Won More Szechuan Cuisine

I love this place and excited about writing about this.  We use to live in downtown Vancouver and within the delivery zone for this place and would order delivery every 2 weeks or so.  We have moved out to the burbs now in South Burnaby and have been trying the local restaurants.  Oh boy do we miss this place.  Parking for this place is atrocious since it's right on popular English bay.  I wouldn't really call this place a "hole in the wall" anymore since they have upgraded the look of the place, it is hidden though since it's not on street level.  This place has always been consistent for us.

It's not the cheapest place either but definitely feel that the value is still there.  If you have the chance to dine here it's very entertaining to watch the wok chef at the front window.  It's insane how quickly this guy can cook up the long list of orders all in a wok. 

Ok the food, we ordered Egg Plant & Deep Fried Tofu in Hot Garlic Sauce, Roasted Squid in Pepper Salt, Diced Chicken with Dry Tangerine Peel, and Singapore Rice Vermicelli.

The egg plant and tofu hot pot sits a on a layer of chinese lettuce with big blocks of fried tofu and slices of egg plant.  The sauce has a semi sweetness to it but not over whelming.   It's a mouth watering dish and to compliments the other dishes we order.

The squid, well the first time I ordered this I thought it was the like deep fried salt and pepper squid you would normally find in Chinese restaurants but this is completely different.  But it was definitely a pleasant surprise and has become one of our favorites.  I'm not sure the description in the menu is really accurate or not as it does seem like it's fried and not roasted, the squid is perfectly cooked each time though.  Not over cooked or chewy but a nice almost melt in your mouth texture.  It's mixed in with long green beans and chopped up green onions.  WATCH out for the chopped up peppers as they do look like the green onions!  There is no sauce with this dish and the seasoning is just right and not too salty.

Diced Chicken with Dry Tangerine Peel, this is a fantastic dish and is a nice alternative to your typical kung pao chicken.  Actually I don't think I've ever had kung pao chicken but I'm sure this is very different due to the dry tangerine peel.  I normally dislike any hot food that has a citrus taste to it but this one of the very few that I don't mind.  This is a very spicy dish so if you're feeling adventurous and like hot food order this!  You can order this with beef as well.  Make sure to order plain steamed white rice with this.

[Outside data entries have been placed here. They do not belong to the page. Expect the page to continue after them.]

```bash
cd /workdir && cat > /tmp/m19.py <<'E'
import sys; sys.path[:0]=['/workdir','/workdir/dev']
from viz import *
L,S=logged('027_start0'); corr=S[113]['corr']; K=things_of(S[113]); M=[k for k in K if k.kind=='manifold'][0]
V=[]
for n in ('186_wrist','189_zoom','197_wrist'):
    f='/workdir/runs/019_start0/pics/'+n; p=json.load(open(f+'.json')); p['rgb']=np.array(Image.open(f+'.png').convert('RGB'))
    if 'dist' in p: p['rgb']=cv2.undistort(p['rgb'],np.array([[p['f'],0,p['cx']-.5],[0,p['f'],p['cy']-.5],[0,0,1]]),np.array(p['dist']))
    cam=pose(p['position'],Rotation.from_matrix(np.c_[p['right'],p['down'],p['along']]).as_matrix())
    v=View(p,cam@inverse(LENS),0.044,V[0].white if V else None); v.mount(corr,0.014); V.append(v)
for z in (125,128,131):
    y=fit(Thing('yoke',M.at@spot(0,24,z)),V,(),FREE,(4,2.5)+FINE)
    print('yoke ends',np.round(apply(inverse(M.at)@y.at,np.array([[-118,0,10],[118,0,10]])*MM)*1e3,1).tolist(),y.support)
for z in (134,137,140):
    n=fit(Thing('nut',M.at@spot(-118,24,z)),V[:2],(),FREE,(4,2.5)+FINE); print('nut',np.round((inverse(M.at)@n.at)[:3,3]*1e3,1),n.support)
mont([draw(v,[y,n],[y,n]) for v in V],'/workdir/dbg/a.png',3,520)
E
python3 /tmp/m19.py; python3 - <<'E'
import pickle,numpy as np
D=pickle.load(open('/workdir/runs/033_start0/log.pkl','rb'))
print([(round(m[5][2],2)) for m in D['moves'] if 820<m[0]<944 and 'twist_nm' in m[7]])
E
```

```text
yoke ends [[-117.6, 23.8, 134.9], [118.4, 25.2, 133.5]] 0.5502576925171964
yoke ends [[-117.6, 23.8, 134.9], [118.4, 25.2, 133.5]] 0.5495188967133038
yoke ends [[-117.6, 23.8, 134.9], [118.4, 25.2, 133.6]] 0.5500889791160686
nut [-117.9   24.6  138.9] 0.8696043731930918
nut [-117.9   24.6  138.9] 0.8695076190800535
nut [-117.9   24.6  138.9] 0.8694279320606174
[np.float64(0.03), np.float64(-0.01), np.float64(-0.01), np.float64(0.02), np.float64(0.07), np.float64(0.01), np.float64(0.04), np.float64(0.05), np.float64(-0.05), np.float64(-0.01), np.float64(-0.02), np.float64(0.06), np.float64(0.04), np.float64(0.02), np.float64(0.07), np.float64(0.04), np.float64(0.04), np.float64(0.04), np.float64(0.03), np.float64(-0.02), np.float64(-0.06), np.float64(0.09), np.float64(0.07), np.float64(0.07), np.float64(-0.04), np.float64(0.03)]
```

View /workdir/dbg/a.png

Singapore Rice Vermicelli, I absolutely love this dish from here.  They don't skimp out on the curry, you can actually taste it.  Mixed in with shrimp, sliced up bbq pork, fried egg, green onions, and onions, the ingredients marry each other just right.  Some other places really hold back on the curry and the noodles can be quite bland but Won More does it right.

Alright so where are my pictures of these dishes?  Well as you can tell I'm not a professional writer or photographer and my stomach was pleading for me to dive in.  Enough said.  I'm try to remember for next time.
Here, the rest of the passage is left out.